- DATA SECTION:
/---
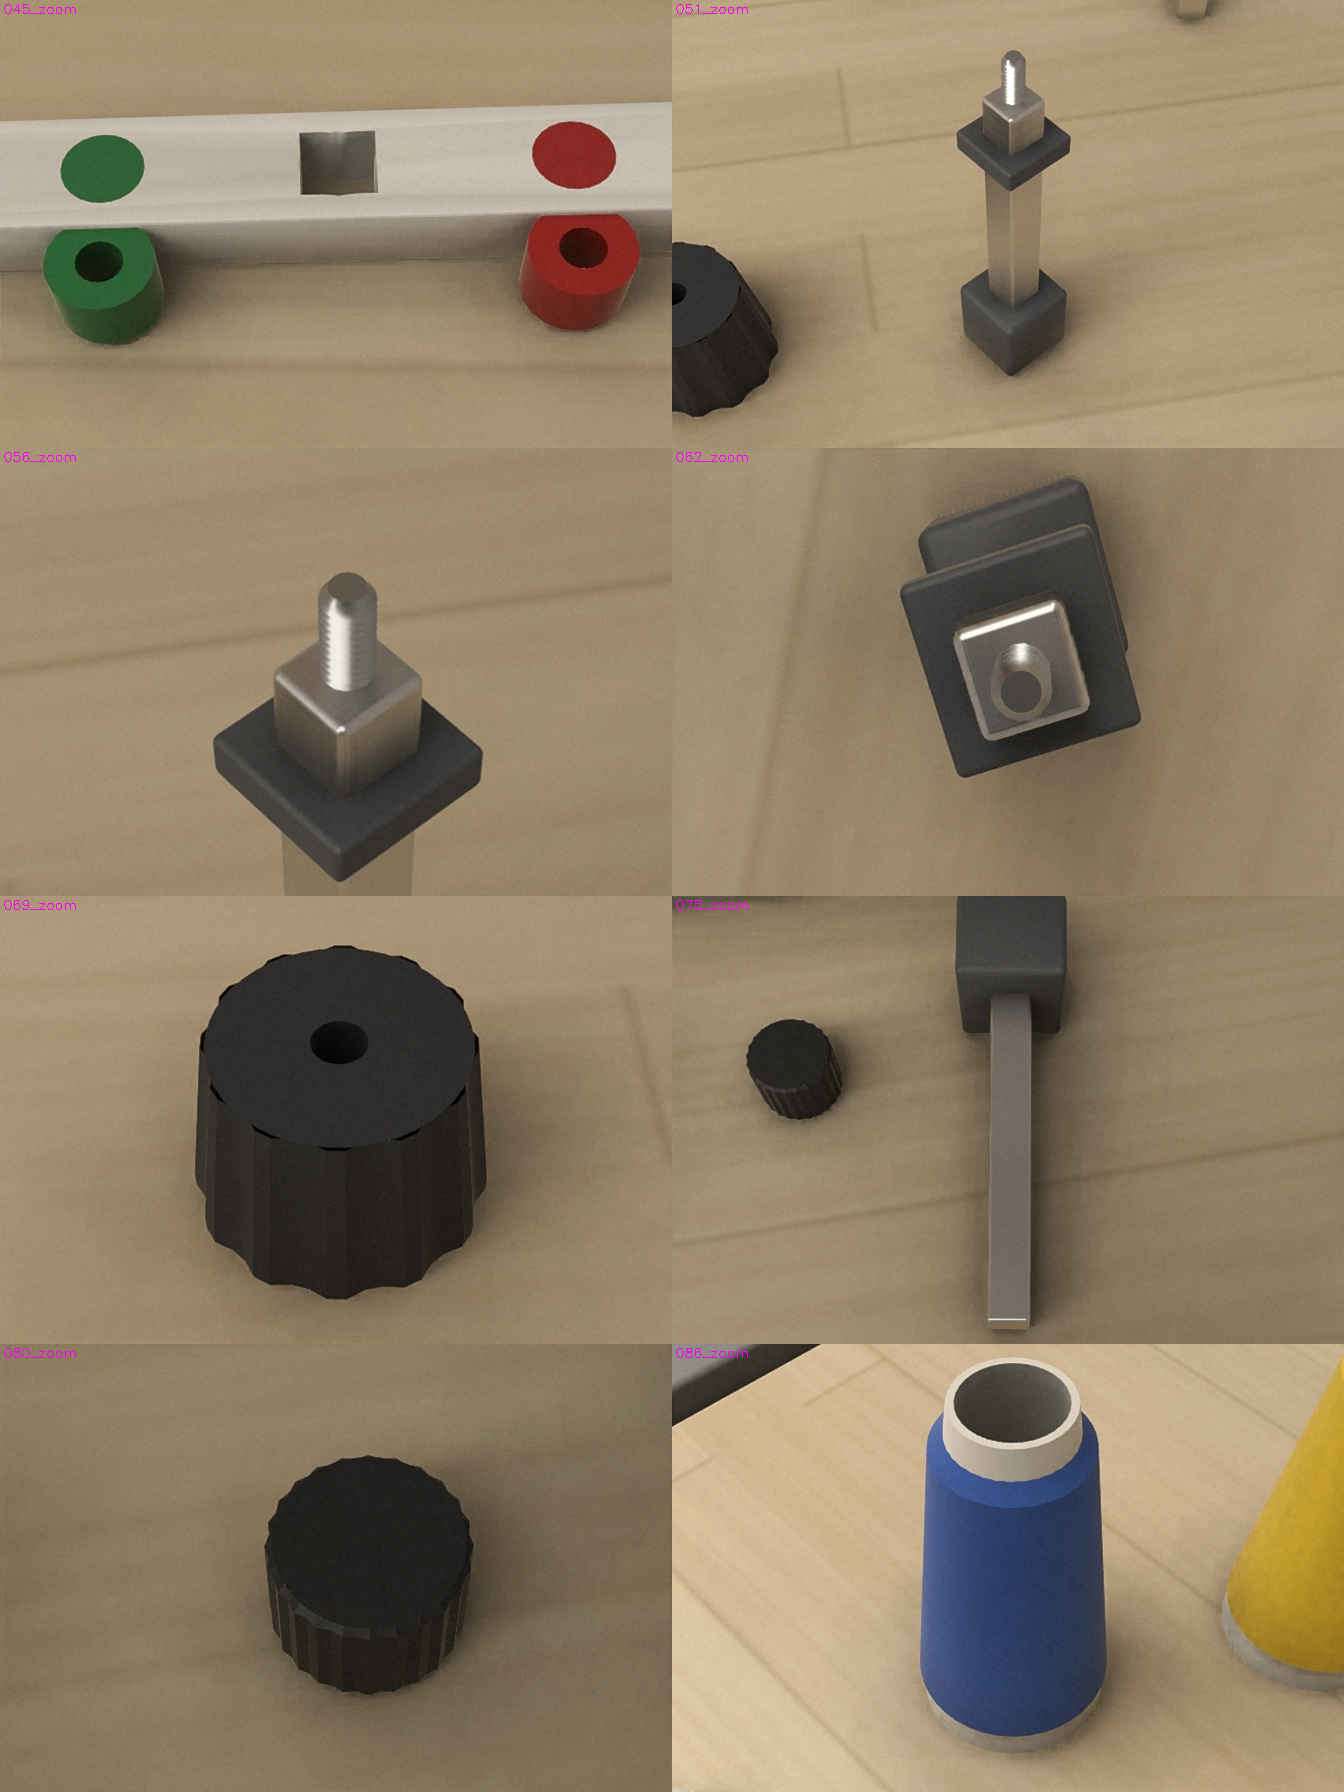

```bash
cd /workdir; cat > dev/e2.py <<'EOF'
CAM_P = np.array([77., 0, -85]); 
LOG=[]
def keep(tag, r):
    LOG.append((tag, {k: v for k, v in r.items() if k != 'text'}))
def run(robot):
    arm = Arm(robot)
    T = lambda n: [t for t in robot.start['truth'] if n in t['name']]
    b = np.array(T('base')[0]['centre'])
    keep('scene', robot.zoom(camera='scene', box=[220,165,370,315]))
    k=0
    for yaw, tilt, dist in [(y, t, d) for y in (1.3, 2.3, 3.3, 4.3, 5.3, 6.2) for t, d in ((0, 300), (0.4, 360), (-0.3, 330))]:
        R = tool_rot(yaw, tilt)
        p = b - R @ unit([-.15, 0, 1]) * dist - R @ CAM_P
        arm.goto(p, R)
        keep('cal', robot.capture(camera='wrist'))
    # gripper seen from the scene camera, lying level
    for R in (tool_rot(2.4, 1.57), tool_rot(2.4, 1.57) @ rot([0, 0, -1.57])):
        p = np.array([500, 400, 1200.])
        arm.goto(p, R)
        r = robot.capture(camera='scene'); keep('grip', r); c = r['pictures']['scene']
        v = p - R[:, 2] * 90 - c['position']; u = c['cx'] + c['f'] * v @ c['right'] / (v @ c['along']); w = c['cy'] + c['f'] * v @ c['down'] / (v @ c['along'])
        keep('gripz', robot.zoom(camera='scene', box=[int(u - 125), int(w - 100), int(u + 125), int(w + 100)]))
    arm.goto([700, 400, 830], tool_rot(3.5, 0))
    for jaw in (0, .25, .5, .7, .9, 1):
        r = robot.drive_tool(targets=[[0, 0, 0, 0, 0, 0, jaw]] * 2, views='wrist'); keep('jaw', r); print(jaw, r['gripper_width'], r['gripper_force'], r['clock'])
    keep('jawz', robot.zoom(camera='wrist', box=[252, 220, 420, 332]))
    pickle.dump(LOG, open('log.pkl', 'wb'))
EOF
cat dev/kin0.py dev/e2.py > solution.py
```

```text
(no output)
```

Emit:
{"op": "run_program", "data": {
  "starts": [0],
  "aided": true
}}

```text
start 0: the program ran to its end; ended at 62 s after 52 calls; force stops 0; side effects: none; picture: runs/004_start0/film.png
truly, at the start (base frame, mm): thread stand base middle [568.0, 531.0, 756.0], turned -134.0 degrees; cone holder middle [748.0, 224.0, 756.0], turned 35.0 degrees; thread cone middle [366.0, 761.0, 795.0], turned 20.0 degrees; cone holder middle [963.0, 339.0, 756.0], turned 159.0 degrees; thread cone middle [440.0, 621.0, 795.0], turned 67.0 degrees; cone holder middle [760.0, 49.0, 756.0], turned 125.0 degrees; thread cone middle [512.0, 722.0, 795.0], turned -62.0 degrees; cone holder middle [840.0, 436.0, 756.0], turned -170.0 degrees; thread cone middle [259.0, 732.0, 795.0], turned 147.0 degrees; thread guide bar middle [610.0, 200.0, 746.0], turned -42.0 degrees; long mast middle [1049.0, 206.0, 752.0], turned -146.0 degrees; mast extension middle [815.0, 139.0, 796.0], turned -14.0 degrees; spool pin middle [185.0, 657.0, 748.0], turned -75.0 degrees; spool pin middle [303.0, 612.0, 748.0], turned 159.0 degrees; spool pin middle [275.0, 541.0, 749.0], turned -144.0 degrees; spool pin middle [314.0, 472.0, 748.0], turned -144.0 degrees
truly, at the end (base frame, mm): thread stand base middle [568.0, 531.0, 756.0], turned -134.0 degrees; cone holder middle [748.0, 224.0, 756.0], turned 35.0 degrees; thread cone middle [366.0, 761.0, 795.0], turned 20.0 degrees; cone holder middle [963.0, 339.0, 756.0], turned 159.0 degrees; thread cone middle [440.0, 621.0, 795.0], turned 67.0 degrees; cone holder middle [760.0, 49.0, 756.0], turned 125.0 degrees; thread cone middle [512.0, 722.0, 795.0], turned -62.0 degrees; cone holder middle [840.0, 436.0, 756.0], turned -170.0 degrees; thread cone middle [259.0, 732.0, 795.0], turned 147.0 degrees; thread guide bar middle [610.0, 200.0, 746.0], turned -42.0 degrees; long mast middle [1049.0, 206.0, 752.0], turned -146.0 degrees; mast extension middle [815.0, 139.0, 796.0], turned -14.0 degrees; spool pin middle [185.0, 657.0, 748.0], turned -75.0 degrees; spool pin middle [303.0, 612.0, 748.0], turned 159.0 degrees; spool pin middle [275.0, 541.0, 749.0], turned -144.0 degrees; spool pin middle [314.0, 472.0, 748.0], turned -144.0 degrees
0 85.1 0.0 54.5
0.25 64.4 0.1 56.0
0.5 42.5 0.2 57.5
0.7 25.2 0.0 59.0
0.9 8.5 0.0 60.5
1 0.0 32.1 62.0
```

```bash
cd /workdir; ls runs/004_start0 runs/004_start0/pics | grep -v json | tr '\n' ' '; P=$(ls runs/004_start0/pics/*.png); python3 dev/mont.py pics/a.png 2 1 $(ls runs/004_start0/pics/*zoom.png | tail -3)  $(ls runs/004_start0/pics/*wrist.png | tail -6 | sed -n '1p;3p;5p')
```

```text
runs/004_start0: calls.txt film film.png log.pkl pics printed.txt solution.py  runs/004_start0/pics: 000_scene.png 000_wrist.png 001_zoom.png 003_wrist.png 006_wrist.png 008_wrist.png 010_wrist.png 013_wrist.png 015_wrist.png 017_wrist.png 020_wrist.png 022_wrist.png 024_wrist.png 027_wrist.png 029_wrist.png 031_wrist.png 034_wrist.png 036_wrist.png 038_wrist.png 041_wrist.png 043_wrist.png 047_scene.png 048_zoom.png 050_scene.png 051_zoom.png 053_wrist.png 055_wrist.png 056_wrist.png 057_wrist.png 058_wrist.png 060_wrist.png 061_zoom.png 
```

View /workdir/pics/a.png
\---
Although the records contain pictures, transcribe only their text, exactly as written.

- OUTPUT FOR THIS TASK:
```bash
cd /workdir; cat > dev/e2.py <<'EOF'
CAM_P = np.array([77., 0, -85]); 
LOG=[]
def keep(tag, r):
    LOG.append((tag, {k: v for k, v in r.items() if k != 'text'}))
def run(robot):
    arm = Arm(robot)
    T = lambda n: [t for t in robot.start['truth'] if n in t['name']]
    b = np.array(T('base')[0]['centre'])
    keep('scene', robot.zoom(camera='scene', box=[220,165,370,315]))
    k=0
    for yaw, tilt, dist in [(y, t, d) for y in (1.3, 2.3, 3.3, 4.3, 5.3, 6.2) for t, d in ((0, 300), (0.4, 360), (-0.3, 330))]:
        R = tool_rot(yaw, tilt)
        p = b - R @ unit([-.15, 0, 1]) * dist - R @ CAM_P
        arm.goto(p, R)
        keep('cal', robot.capture(camera='wrist'))
    # gripper seen from the scene camera, lying level
    for R in (tool_rot(2.4, 1.57), tool_rot(2.4, 1.57) @ rot([0, 0, -1.57])):
        p = np.array([500, 400, 1200.])
        arm.goto(p, R)
        r = robot.capture(camera='scene'); keep('grip', r); c = r['pictures']['scene']
        v = p - R[:, 2] * 90 - c['position']; u = c['cx'] + c['f'] * v @ c['right'] / (v @ c['along']); w = c['cy'] + c['f'] * v @ c['down'] / (v @ c['along'])
        keep('gripz', robot.zoom(camera='scene', box=[int(u - 125), int(w - 100), int(u + 125), int(w + 100)]))
    arm.goto([700, 400, 830], tool_rot(3.5, 0))
    for jaw in (0, .25, .5, .7, .9, 1):
        r = robot.drive_tool(targets=[[0, 0, 0, 0, 0, 0, jaw]] * 2, views='wrist'); keep('jaw', r); print(jaw, r['gripper_width'], r['gripper_force'], r['clock'])
    keep('jawz', robot.zoom(camera='wrist', box=[252, 220, 420, 332]))
    pickle.dump(LOG, open('log.pkl', 'wb'))
EOF
cat dev/kin0.py dev/e2.py > solution.py
```

```text
(no output)
```

Emit:
{"op": "run_program", "data": {
  "starts": [0],
  "aided": true
}}

```text
start 0: the program ran to its end; ended at 62 s after 52 calls; force stops 0; side effects: none; picture: runs/004_start0/film.png
truly, at the start (base frame, mm): thread stand base middle [568.0, 531.0, 756.0], turned -134.0 degrees; cone holder middle [748.0, 224.0, 756.0], turned 35.0 degrees; thread cone middle [366.0, 761.0, 795.0], turned 20.0 degrees; cone holder middle [963.0, 339.0, 756.0], turned 159.0 degrees; thread cone middle [440.0, 621.0, 795.0], turned 67.0 degrees; cone holder middle [760.0, 49.0, 756.0], turned 125.0 degrees; thread cone middle [512.0, 722.0, 795.0], turned -62.0 degrees; cone holder middle [840.0, 436.0, 756.0], turned -170.0 degrees; thread cone middle [259.0, 732.0, 795.0], turned 147.0 degrees; thread guide bar middle [610.0, 200.0, 746.0], turned -42.0 degrees; long mast middle [1049.0, 206.0, 752.0], turned -146.0 degrees; mast extension middle [815.0, 139.0, 796.0], turned -14.0 degrees; spool pin middle [185.0, 657.0, 748.0], turned -75.0 degrees; spool pin middle [303.0, 612.0, 748.0], turned 159.0 degrees; spool pin middle [275.0, 541.0, 749.0], turned -144.0 degrees; spool pin middle [314.0, 472.0, 748.0], turned -144.0 degrees
truly, at the end (base frame, mm): thread stand base middle [568.0, 531.0, 756.0], turned -134.0 degrees; cone holder middle [748.0, 224.0, 756.0], turned 35.0 degrees; thread cone middle [366.0, 761.0, 795.0], turned 20.0 degrees; cone holder middle [963.0, 339.0, 756.0], turned 159.0 degrees; thread cone middle [440.0, 621.0, 795.0], turned 67.0 degrees; cone holder middle [760.0, 49.0, 756.0], turned 125.0 degrees; thread cone middle [512.0, 722.0, 795.0], turned -62.0 degrees; cone holder middle [840.0, 436.0, 756.0], turned -170.0 degrees; thread cone middle [259.0, 732.0, 795.0], turned 147.0 degrees; thread guide bar middle [610.0, 200.0, 746.0], turned -42.0 degrees; long mast middle [1049.0, 206.0, 752.0], turned -146.0 degrees; mast extension middle [815.0, 139.0, 796.0], turned -14.0 degrees; spool pin middle [185.0, 657.0, 748.0], turned -75.0 degrees; spool pin middle [303.0, 612.0, 748.0], turned 159.0 degrees; spool pin middle [275.0, 541.0, 749.0], turned -144.0 degrees; spool pin middle [314.0, 472.0, 748.0], turned -144.0 degrees
0 85.1 0.0 54.5
0.25 64.4 0.1 56.0
0.5 42.5 0.2 57.5
0.7 25.2 0.0 59.0
0.9 8.5 0.0 60.5
1 0.0 32.1 62.0
```

```bash
cd /workdir; ls runs/004_start0 runs/004_start0/pics | grep -v json | tr '\n' ' '; P=$(ls runs/004_start0/pics/*.png); python3 dev/mont.py pics/a.png 2 1 $(ls runs/004_start0/pics/*zoom.png | tail -3)  $(ls runs/004_start0/pics/*wrist.png | tail -6 | sed -n '1p;3p;5p')
```

```text
runs/004_start0: calls.txt film film.png log.pkl pics printed.txt solution.py  runs/004_start0/pics: 000_scene.png 000_wrist.png 001_zoom.png 003_wrist.png 006_wrist.png 008_wrist.png 010_wrist.png 013_wrist.png 015_wrist.png 017_wrist.png 020_wrist.png 022_wrist.png 024_wrist.png 027_wrist.png 029_wrist.png 031_wrist.png 034_wrist.png 036_wrist.png 038_wrist.png 041_wrist.png 043_wrist.png 047_scene.png 048_zoom.png 050_scene.png 051_zoom.png 053_wrist.png 055_wrist.png 056_wrist.png 057_wrist.png 058_wrist.png 060_wrist.png 061_zoom.png 
```

View /workdir/pics/a.png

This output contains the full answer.